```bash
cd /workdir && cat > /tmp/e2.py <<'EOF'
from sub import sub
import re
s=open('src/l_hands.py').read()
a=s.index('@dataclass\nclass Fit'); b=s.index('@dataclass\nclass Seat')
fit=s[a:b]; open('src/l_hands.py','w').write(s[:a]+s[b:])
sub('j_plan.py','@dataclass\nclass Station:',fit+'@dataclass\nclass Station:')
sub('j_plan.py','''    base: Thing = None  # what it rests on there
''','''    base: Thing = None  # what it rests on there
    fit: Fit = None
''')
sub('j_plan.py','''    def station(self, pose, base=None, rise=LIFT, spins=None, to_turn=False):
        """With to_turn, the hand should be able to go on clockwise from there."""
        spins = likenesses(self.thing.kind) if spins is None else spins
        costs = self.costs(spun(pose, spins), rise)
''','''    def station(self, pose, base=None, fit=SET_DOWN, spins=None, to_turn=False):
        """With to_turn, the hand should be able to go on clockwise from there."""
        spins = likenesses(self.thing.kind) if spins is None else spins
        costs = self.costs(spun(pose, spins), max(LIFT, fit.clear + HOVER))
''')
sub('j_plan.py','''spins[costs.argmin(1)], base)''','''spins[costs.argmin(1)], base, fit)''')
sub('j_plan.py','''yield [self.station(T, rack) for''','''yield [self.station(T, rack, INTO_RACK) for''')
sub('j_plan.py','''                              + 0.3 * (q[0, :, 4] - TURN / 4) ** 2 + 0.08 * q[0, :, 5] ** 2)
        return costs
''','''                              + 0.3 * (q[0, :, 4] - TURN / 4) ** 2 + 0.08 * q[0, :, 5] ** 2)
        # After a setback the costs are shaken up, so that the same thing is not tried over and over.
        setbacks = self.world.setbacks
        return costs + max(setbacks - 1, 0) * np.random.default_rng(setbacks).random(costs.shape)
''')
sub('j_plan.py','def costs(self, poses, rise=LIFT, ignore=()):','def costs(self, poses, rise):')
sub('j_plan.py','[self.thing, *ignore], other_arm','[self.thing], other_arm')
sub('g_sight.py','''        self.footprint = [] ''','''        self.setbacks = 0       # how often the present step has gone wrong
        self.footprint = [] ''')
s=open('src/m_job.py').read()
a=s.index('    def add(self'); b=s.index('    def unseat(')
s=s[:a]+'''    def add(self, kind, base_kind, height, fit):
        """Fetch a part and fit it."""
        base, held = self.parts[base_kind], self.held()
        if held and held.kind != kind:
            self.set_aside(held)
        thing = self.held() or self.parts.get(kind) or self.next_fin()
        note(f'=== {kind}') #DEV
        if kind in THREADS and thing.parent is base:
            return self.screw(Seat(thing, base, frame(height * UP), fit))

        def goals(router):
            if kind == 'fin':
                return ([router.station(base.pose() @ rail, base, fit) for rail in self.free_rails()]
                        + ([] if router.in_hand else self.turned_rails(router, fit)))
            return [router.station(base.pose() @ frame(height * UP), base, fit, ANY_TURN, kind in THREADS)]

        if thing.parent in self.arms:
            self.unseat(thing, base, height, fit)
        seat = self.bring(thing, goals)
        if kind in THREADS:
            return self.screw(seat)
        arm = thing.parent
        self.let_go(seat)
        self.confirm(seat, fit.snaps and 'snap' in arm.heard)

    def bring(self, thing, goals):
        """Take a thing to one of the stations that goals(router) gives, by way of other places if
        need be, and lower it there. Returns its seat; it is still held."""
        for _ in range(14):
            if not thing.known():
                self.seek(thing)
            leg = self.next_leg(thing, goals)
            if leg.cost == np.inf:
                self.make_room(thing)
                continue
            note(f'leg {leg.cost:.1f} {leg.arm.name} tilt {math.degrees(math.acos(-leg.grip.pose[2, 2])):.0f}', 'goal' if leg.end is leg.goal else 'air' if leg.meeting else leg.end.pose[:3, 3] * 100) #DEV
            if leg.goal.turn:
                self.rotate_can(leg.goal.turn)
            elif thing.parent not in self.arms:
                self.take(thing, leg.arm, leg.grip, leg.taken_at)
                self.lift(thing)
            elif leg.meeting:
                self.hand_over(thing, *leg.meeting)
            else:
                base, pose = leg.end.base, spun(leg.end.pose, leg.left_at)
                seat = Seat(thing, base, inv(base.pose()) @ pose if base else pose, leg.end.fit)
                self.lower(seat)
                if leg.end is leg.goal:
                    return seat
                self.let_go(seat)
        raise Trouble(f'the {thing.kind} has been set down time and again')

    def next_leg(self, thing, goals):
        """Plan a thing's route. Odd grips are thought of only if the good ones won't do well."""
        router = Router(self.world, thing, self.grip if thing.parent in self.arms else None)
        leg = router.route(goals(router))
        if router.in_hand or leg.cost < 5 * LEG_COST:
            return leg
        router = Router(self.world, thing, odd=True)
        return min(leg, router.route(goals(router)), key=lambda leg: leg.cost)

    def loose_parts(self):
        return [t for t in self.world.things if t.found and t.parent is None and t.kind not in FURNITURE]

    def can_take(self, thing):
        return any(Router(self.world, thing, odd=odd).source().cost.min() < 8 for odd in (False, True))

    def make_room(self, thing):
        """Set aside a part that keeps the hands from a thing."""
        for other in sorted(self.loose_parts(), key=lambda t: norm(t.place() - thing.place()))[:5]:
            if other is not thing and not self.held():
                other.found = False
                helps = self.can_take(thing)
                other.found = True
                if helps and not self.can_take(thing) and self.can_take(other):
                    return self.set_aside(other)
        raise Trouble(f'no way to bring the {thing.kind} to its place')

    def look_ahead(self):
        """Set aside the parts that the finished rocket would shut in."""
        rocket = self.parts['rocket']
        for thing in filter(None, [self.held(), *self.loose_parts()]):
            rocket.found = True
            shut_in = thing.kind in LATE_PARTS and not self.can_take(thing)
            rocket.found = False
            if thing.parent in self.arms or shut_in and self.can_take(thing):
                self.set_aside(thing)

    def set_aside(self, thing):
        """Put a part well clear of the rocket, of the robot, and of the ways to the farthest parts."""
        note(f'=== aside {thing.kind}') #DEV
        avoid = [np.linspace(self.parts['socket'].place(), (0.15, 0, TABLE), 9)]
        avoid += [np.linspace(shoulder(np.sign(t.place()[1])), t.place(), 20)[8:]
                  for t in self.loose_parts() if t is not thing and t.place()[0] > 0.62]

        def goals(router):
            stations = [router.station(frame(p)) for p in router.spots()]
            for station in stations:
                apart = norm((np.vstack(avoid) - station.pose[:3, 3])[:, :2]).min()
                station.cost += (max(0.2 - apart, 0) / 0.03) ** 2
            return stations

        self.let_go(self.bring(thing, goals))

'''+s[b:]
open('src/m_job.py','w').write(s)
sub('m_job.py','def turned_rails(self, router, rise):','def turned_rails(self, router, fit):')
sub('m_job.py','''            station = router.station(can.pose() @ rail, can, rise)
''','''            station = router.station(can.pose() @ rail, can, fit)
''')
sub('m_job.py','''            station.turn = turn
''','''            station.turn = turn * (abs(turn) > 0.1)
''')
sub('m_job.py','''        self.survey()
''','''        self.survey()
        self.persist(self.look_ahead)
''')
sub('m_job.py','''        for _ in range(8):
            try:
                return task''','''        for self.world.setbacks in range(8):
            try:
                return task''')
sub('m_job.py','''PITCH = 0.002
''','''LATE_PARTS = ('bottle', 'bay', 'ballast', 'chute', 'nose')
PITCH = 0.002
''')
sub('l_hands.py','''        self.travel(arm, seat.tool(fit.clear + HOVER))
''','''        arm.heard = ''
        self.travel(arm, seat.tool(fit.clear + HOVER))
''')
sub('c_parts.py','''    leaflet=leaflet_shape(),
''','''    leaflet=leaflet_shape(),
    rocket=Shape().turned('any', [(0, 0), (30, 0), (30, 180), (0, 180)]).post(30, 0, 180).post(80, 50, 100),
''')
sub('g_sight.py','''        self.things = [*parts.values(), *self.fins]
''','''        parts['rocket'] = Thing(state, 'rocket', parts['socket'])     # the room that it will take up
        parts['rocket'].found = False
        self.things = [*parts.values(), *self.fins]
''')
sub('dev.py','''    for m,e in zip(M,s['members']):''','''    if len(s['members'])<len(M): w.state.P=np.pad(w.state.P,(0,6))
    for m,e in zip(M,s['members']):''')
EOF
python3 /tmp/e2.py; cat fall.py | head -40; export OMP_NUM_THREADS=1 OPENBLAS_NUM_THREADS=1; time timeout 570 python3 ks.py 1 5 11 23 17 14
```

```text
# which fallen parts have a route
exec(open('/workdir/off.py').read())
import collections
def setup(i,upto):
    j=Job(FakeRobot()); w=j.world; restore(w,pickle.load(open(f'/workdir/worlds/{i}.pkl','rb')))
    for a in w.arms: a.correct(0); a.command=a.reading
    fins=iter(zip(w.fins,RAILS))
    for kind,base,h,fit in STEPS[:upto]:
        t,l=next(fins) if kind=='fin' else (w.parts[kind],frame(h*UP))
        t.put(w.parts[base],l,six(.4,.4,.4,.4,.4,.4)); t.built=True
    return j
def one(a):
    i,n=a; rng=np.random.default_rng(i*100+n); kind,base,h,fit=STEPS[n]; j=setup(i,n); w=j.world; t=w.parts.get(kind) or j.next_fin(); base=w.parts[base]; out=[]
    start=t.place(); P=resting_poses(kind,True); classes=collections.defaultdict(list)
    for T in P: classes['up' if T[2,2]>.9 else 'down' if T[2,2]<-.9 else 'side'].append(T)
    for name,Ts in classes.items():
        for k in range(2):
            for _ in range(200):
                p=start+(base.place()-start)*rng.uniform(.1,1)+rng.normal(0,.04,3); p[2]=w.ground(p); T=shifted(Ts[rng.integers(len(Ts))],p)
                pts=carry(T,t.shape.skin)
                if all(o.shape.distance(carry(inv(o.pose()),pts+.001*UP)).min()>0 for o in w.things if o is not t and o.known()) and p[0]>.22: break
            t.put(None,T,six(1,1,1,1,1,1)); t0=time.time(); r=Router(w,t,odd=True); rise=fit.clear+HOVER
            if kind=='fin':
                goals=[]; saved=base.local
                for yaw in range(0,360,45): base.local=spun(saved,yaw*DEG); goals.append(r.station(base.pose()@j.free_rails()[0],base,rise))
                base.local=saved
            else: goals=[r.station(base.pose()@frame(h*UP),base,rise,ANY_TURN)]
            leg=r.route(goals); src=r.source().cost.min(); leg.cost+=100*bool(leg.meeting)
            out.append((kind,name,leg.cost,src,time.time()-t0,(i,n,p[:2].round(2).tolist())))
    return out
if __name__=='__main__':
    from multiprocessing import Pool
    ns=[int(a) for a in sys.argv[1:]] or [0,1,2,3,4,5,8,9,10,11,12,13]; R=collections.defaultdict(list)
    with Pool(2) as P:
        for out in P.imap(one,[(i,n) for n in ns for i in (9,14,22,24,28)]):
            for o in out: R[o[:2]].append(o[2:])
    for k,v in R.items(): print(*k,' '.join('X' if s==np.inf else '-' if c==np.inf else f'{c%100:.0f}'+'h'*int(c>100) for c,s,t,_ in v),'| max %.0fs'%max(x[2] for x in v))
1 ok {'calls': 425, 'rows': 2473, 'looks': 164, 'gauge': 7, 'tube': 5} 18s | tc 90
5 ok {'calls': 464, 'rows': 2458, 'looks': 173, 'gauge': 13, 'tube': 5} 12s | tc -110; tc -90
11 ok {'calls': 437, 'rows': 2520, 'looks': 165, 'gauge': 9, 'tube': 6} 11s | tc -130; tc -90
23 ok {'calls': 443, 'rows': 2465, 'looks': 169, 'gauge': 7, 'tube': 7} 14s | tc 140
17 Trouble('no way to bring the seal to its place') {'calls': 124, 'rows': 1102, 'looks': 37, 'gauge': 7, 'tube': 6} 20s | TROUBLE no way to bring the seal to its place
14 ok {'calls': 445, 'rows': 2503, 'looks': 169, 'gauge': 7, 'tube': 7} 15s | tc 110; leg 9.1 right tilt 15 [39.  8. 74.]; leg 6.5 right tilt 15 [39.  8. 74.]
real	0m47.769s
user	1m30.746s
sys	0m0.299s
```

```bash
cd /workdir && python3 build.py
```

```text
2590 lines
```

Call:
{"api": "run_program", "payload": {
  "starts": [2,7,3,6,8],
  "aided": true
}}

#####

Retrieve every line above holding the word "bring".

        seat = self.bring(thing, goals)
    def bring(self, thing, goals):
        raise Trouble(f'no way to bring the {thing.kind} to its place')
        self.let_go(self.bring(thing, goals))
17 Trouble('no way to bring the seal to its place') {'calls': 124, 'rows': 1102, 'looks': 37, 'gauge': 7, 'tube': 6} 20s | TROUBLE no way to bring the seal to its place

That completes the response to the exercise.